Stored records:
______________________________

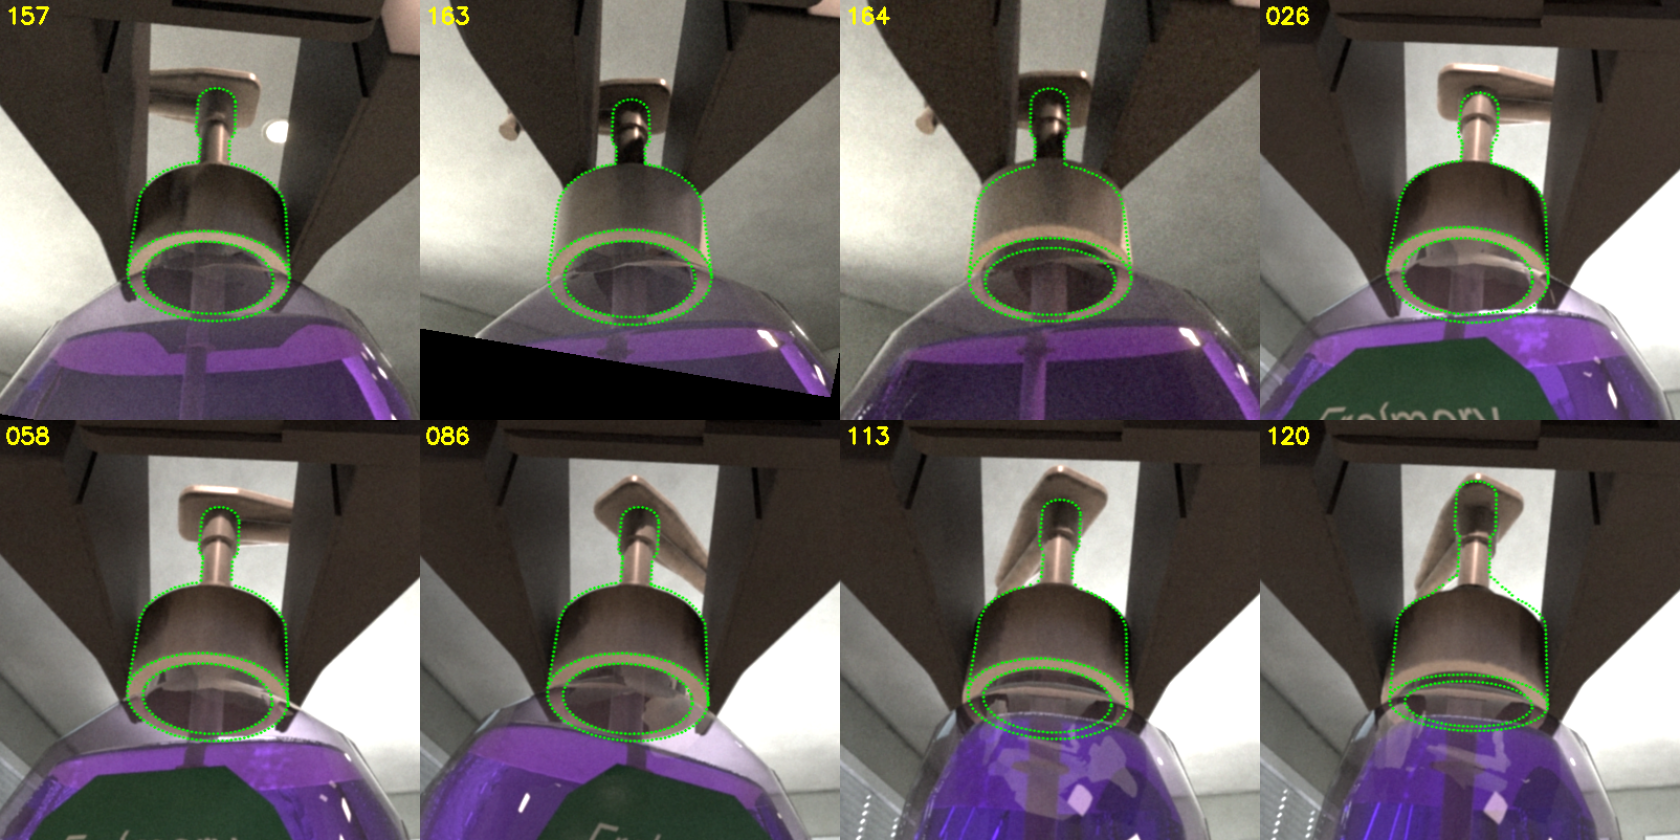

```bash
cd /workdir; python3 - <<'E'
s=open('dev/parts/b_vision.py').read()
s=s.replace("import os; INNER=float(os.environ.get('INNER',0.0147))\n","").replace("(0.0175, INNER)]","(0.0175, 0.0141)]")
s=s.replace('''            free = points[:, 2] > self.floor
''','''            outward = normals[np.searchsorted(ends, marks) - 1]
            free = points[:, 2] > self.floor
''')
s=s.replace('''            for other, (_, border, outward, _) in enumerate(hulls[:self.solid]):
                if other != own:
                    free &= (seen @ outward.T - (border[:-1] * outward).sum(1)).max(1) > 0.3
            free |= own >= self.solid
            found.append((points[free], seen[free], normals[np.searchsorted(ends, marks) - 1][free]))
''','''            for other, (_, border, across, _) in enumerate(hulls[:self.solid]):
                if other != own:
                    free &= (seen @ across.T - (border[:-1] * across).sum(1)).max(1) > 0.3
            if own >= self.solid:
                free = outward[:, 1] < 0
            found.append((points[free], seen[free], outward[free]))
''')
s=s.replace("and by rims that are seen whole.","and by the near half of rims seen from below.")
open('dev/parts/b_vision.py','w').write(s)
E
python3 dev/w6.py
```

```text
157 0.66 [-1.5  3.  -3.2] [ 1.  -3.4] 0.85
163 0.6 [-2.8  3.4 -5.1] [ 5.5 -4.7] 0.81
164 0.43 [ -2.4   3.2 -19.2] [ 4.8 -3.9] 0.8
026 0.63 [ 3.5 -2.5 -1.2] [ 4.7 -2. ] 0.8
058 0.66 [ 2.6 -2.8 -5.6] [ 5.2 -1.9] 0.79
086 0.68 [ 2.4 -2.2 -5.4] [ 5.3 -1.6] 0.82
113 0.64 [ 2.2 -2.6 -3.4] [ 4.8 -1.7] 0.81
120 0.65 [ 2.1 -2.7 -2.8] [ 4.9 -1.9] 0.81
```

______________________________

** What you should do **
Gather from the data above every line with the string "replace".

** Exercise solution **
s=s.replace("import os; INNER=float(os.environ.get('INNER',0.0147))\n","").replace("(0.0175, INNER)]","(0.0175, 0.0141)]")
s=s.replace('''            free = points[:, 2] > self.floor
s=s.replace('''            for other, (_, border, outward, _) in enumerate(hulls[:self.solid]):
s=s.replace("and by rims that are seen whole.","and by the near half of rims seen from below.")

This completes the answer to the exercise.